Perlu produk hukum yang melandasi hubungan kerja tersebut, tegas Dr. Arti Adji, karena fungsinya kan yang satu Pelayanan Publik, yang satunya lagi bagaimana memajukan industri dan bisnisnya supaya profitable. Yang satunya, harus dikelola secara profesional.
Sedangkan yang satunya ini, karena tugasnya didesentralisasi fiskal, inikan membuat pemerintah menjadi dekat dengan masyarakatnya. Ini dua hal yang berbeda, maka kalau disatukan fungsinya menjadi tidak jelas, tegasnya lagi. Jadi memang dua fungsi yang berbeda, iya harus dua lembaga yang berbeda. Ketuanya harusnya beda. Tidak bisa dua badan kemudian satu pimpinan, kan nggak bisa. Dua fungsi yang berbeda, ujar Arti Adji.

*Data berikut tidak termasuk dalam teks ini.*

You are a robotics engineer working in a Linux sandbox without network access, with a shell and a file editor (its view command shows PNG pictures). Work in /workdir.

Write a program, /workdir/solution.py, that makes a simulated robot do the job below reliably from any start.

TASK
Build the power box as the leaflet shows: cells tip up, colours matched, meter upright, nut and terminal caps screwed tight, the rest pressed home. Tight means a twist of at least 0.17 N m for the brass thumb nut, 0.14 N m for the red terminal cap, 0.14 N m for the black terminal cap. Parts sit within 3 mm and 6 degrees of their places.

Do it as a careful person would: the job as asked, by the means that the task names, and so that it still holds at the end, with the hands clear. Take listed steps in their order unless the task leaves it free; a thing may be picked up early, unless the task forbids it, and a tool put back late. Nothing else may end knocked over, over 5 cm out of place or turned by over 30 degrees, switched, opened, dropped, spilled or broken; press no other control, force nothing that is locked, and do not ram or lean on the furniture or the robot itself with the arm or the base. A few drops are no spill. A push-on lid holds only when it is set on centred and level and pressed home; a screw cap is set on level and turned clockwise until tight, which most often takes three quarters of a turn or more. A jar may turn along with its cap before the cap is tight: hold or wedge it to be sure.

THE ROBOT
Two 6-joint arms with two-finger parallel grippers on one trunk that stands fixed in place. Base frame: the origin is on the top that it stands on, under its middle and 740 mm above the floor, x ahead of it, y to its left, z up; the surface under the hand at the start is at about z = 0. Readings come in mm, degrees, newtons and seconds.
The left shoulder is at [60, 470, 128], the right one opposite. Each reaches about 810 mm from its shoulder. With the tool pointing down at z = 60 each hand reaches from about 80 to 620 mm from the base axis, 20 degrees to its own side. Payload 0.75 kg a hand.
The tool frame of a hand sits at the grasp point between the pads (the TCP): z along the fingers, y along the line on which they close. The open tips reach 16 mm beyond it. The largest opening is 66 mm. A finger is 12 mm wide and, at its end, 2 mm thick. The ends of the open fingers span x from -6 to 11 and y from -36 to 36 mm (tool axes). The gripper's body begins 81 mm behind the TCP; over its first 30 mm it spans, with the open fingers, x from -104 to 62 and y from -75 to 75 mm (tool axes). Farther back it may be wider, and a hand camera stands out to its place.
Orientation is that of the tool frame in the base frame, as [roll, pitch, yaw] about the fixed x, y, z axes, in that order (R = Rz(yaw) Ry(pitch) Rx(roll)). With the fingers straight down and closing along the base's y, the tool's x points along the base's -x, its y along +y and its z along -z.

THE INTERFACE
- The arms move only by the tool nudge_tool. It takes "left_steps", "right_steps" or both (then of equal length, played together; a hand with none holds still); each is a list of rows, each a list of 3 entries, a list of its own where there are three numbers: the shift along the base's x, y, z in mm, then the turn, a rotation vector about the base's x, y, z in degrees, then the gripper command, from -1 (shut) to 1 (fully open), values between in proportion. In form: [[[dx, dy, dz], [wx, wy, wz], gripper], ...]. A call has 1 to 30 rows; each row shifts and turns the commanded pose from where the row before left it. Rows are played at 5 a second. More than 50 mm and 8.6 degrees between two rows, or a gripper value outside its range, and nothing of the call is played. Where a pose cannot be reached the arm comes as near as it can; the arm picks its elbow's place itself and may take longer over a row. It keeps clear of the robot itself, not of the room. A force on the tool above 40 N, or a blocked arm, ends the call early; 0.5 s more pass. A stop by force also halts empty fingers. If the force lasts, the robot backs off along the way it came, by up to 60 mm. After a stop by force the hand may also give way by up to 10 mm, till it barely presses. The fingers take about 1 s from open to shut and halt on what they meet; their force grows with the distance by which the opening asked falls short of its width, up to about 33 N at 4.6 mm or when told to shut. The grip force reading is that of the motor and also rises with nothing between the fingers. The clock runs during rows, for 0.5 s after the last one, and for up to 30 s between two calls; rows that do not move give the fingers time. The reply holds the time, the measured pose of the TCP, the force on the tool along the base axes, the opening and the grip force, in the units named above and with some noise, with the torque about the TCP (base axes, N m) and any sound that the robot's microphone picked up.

Bisnis itu orientasinya kan jangka panjang, mereka sudah menanamkan investasi yang jumlahnya besar dengan harapan mereka bisa bertahan, kemudian mendapatkan keuntungan, berlanjut hingga 30 tahun 50 tahun atau bahkan 80 tahun, tambah Gumilang, sedangkan Pemko dalam konteks ini dipilih dalam sebuah siklus 5 tahunan. Bisnis can not effort untuk menghadapi situasi situasi seperti ini. Mereka butuh kepastian dan itu tidak bisa dihadirkan kalau pengelolaan itu oleh Pemko yang dipilih berdasarkan electoral saat itu. Dan bisnis belum tentu menjadi electoral saat dipilihnya Walkot tersebut. Saya kira itu satu poin penting yang menjadi resiko ketidakpastian yang bisnis hadapi, tutup Gumilang mengakhiri perbincangannya.